Etes-vous d’accord avec les critiques qui disent qu’il n’y a pas de théologie coréenne ?
Nous devons penser aux 200 ans d’histoire de l’Eglise de Corée avant de la critiquer. Les premiers 100 ans furent une période de survie au cours de laquelle il fallait faire face à une terrible persécution, les 50 années suivantes furent marquées par les missionnaires étrangers. La théologie occidentale, influencée par le Concile Vatican II, a été introduite en Corée du Sud seulement dans les années 1960. C’est au milieu des années 70 que les gens ont ressenti le besoin de développer une théologie coréenne. La théologie ne peut pas être produite en laboratoire, elle doit être étroitement liée à la vie humaine. Notre théologie se formera et se développera quand l’esprit de l’Evangile sera intégré à notre vie chrétienne.
En tant que professeur de séminaire, que pensez-vous des séminaristes d’aujourd’hui ?
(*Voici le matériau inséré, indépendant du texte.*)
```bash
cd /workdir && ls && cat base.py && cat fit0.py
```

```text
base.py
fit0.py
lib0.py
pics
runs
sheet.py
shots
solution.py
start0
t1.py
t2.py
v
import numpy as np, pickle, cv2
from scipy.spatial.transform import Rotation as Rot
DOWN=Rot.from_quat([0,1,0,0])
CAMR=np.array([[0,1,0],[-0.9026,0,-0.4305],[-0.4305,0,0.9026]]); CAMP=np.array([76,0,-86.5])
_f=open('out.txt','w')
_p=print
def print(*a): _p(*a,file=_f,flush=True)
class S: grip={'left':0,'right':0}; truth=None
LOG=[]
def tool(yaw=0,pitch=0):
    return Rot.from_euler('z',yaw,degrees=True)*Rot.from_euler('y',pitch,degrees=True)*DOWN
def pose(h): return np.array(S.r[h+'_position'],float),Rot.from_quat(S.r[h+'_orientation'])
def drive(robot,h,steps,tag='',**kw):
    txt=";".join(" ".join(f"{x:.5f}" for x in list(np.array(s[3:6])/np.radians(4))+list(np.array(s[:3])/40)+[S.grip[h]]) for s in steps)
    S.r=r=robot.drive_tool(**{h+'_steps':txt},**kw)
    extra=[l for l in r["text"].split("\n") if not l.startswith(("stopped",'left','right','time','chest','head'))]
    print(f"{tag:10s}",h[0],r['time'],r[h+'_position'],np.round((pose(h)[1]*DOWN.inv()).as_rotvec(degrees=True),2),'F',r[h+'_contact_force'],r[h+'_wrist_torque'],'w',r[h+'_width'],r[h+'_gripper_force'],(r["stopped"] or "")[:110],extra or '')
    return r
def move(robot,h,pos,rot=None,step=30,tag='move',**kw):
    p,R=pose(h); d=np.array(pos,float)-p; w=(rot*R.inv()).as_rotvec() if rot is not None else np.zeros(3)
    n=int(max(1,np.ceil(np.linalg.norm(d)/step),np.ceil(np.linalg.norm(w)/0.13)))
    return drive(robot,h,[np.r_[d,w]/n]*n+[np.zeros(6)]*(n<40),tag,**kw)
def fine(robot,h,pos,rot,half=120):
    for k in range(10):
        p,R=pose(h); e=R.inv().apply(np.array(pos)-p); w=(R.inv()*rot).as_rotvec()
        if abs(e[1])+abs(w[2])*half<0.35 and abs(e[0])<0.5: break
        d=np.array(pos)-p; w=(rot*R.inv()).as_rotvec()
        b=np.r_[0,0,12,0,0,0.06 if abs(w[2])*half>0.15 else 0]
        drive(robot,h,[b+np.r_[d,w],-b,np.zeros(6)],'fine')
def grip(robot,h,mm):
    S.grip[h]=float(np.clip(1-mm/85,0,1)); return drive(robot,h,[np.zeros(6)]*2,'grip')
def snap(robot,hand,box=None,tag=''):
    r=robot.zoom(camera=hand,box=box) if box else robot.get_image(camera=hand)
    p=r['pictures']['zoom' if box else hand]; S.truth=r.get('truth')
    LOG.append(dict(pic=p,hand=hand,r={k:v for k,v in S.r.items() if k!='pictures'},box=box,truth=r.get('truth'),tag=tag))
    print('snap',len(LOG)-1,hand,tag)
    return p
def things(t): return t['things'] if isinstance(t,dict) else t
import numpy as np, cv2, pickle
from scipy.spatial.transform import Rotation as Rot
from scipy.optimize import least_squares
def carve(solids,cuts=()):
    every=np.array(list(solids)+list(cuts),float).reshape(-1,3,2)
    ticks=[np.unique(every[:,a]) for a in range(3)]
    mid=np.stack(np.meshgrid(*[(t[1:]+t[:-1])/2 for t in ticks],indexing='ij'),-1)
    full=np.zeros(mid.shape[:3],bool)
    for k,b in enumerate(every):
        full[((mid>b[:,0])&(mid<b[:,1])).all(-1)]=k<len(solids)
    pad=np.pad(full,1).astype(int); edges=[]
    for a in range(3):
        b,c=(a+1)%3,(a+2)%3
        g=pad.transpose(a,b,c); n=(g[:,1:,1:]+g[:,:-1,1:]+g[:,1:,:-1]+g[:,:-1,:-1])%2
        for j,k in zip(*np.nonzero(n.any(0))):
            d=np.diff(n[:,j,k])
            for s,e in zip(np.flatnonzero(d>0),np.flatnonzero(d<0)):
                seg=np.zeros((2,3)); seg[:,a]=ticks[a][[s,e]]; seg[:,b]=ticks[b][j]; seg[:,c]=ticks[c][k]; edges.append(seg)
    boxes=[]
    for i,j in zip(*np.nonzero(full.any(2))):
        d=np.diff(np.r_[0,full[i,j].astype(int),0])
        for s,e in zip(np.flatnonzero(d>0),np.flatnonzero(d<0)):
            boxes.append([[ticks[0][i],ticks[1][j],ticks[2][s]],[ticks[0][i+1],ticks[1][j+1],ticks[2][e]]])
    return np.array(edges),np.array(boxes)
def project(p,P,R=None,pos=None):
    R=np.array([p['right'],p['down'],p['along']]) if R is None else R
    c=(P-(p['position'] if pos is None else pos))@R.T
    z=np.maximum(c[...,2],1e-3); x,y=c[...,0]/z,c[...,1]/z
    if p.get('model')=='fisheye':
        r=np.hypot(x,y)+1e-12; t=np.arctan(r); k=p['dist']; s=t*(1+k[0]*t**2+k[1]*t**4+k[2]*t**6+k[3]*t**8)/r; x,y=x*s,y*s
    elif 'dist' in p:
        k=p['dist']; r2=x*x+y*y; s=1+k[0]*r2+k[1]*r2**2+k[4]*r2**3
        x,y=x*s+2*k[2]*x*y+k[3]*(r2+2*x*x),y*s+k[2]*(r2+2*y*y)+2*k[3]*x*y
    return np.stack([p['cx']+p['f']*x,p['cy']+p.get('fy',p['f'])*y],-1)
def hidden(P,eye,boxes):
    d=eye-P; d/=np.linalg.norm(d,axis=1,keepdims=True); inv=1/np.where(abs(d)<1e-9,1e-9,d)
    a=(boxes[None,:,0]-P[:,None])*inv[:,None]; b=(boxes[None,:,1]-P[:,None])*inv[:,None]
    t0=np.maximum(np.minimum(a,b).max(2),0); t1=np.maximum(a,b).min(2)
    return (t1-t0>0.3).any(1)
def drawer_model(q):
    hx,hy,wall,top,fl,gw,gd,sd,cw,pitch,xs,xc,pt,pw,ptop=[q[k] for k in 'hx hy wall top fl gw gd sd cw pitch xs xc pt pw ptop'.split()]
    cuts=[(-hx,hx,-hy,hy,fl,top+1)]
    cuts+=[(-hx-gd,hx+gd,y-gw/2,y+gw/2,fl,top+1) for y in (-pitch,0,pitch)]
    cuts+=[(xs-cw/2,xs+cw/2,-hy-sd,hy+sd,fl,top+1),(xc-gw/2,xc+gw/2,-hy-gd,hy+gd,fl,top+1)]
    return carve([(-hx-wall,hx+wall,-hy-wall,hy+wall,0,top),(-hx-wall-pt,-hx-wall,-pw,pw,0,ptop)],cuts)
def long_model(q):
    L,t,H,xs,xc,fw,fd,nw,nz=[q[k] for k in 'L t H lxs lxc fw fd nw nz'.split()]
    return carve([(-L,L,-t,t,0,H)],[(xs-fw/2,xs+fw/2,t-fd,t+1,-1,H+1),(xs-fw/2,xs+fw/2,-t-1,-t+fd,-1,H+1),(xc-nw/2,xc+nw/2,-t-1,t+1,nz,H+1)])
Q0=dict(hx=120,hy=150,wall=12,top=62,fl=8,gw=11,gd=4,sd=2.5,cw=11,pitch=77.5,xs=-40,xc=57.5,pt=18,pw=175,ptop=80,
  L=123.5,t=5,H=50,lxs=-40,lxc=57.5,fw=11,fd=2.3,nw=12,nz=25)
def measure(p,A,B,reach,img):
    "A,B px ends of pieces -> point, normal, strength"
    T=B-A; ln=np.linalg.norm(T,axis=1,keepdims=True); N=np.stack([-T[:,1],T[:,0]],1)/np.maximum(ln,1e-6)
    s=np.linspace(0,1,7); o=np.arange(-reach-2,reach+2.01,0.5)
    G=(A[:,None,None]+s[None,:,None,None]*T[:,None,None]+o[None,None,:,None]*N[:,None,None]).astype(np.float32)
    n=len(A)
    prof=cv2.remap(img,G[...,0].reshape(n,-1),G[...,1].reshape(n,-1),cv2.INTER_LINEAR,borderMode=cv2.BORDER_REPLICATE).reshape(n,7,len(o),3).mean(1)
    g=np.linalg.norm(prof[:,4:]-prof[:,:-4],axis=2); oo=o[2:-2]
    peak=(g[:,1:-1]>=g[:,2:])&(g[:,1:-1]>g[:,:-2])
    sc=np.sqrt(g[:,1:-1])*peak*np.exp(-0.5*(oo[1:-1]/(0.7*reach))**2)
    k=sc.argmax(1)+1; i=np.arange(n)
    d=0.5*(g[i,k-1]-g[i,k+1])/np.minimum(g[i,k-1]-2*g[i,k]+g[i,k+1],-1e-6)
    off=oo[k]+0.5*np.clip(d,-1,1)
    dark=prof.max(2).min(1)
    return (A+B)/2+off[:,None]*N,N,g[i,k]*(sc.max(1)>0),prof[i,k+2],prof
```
Si on les compare à ceux de ma génération, les étudiants d’aujourd’hui aiment exprimer leur personnalité, et ils sont actifs dans les domaines qui les intéressent. Mais ils semblent manquer d’endurance, de patience et d’esprit de coopération. Mon impression est que beaucoup d’entre eux ne sont pas convaincus de leur vocation de prêtre.
Que pensez-vous de l’éducation théologique pour les laïcs ?
Si on compare la situation à ce qui existait il y a dix ans, il y a beaucoup plus de cours de Bible et de théologie pour les laïcs. Cependant, on devrait faire encore plus d’efforts pour que les laïcs étudient la théologie. Pour cela, nous avons besoin de livres plus faciles d’accès.
Quel est le théologien que vous admirez le plus ?
Karl Rahner. Ses livres sont difficiles à comprendre, mais j’aime son honnêteté intellectuelle. Je l’ai rencontré une fois dans une rue d’Innsbrück en décembre 1983, et nous avons eu une conversation qui a duré plusieurs heures. C’était un homme très simple et très curieux de beaucoup de questions, bien qu’âgé de 80 ans. Il m’a impressionné parce qu’il écoutait sérieusement un étranger comme moi ne maitrisant pas bien la langue allemande.
Quelle est votre opinion de la bonne relation entre théologie et vie de l’Eglise ?
La théologie peut être un guide pour la vie de l’Eglise, et la vie de l’Eglise doit stimuler la théologie à partir de situations concrètes. En ce sens, un large dialogue entre théologiens, pasteurs et évêques est nécessaire. C’est ce qui manque le plus en Corée.